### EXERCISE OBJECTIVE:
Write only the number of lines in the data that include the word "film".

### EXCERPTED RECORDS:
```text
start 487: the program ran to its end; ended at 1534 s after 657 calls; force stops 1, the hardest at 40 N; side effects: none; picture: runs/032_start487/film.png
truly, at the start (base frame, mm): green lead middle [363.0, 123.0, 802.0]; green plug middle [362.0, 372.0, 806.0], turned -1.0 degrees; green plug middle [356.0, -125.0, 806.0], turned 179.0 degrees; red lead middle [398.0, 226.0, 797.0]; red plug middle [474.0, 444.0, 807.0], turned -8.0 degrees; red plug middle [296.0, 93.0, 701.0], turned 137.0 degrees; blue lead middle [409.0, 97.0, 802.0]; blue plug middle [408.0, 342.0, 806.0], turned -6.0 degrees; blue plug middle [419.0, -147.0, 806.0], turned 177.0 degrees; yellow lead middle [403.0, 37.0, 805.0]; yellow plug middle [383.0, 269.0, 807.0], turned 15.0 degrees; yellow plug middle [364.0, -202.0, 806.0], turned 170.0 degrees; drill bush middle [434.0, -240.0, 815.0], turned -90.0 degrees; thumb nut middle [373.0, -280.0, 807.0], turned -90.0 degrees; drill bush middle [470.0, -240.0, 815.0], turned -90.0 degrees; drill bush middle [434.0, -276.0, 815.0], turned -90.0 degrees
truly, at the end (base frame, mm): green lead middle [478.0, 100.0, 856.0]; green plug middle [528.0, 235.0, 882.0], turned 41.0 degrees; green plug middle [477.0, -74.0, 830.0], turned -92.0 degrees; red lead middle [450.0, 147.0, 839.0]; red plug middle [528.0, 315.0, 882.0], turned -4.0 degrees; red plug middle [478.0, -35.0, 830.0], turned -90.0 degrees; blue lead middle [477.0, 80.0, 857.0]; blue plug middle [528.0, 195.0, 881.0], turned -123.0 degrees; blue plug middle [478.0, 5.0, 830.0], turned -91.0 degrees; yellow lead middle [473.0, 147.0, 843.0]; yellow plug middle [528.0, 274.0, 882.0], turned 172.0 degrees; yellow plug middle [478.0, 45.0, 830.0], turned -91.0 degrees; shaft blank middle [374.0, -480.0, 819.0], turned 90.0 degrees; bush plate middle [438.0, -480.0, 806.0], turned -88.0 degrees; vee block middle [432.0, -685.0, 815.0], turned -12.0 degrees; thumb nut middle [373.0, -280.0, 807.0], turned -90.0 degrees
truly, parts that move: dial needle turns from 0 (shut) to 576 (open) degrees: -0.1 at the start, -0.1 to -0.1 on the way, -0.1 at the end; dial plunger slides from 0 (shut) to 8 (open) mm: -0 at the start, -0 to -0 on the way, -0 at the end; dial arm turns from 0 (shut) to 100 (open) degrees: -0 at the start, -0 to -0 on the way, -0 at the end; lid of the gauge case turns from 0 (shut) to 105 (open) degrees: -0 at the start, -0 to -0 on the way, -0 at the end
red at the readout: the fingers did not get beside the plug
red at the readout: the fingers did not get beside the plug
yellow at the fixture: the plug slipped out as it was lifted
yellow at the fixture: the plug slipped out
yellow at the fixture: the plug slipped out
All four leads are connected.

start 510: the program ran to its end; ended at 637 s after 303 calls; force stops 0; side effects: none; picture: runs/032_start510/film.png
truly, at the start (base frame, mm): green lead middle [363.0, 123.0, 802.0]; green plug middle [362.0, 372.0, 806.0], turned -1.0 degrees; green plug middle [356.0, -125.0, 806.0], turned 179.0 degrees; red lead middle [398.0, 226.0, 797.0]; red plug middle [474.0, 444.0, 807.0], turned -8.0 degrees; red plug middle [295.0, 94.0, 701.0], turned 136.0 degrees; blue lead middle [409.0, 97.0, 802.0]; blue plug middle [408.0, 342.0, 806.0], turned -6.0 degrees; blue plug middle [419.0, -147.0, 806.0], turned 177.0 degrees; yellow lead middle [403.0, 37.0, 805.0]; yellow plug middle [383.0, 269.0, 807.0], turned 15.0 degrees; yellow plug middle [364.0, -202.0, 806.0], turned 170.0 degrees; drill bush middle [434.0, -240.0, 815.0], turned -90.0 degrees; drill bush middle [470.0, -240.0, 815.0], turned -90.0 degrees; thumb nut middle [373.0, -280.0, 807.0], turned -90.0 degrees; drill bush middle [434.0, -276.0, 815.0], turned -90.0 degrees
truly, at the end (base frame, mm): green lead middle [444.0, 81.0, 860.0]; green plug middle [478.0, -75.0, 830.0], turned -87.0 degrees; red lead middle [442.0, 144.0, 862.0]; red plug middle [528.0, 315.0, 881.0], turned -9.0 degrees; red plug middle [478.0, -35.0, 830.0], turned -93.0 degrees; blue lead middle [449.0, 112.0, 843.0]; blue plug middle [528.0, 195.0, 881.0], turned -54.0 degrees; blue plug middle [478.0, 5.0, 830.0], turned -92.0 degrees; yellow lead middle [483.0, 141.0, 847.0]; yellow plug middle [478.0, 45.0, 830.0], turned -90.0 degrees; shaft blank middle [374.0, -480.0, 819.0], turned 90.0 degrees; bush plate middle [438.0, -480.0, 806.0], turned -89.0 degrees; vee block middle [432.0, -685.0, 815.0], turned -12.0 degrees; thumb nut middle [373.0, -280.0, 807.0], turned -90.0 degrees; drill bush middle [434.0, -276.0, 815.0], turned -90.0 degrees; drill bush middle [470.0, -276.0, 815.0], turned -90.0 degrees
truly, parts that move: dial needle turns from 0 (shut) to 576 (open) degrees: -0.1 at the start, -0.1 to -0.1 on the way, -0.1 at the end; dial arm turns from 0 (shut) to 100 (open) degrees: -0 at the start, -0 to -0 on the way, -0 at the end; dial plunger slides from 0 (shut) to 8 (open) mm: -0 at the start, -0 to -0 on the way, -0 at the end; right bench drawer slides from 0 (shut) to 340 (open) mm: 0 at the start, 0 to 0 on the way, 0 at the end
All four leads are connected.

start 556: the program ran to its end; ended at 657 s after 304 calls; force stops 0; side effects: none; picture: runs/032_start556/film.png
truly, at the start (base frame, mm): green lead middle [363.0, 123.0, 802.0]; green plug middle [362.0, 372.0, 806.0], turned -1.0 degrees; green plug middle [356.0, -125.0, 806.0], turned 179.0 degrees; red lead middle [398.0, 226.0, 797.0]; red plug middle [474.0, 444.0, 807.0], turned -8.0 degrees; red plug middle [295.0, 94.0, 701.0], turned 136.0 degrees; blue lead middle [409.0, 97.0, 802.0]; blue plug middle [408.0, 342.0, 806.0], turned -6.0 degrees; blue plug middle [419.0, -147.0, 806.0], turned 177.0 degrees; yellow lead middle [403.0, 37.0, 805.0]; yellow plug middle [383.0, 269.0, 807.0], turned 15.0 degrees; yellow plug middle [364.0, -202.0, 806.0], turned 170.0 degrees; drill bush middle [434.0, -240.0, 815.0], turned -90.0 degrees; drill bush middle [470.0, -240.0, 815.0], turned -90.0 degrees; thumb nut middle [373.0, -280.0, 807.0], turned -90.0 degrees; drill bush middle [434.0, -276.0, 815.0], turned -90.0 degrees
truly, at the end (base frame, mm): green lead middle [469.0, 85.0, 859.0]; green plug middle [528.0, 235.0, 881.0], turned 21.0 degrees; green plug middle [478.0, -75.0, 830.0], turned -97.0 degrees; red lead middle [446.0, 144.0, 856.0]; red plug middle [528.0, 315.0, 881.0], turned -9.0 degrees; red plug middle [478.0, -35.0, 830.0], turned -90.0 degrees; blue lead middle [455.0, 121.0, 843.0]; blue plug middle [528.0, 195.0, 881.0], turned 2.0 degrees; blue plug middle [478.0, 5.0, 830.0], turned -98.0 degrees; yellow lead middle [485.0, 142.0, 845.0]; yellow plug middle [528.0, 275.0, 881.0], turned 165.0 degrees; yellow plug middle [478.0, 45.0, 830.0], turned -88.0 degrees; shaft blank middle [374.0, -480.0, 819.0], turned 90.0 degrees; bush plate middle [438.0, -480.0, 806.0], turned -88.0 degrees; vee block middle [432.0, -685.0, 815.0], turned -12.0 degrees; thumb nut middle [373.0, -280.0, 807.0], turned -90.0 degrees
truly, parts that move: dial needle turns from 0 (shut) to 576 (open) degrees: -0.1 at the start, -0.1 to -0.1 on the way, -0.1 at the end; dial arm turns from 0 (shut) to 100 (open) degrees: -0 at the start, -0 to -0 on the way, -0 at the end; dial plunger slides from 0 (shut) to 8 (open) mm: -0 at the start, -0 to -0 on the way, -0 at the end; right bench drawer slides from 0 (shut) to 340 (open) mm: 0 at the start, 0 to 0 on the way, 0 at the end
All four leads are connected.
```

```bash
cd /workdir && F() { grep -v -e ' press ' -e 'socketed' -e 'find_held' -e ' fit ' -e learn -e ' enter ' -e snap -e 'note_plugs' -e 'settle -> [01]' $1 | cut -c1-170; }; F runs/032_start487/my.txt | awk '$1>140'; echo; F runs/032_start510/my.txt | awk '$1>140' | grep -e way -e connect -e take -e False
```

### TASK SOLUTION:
3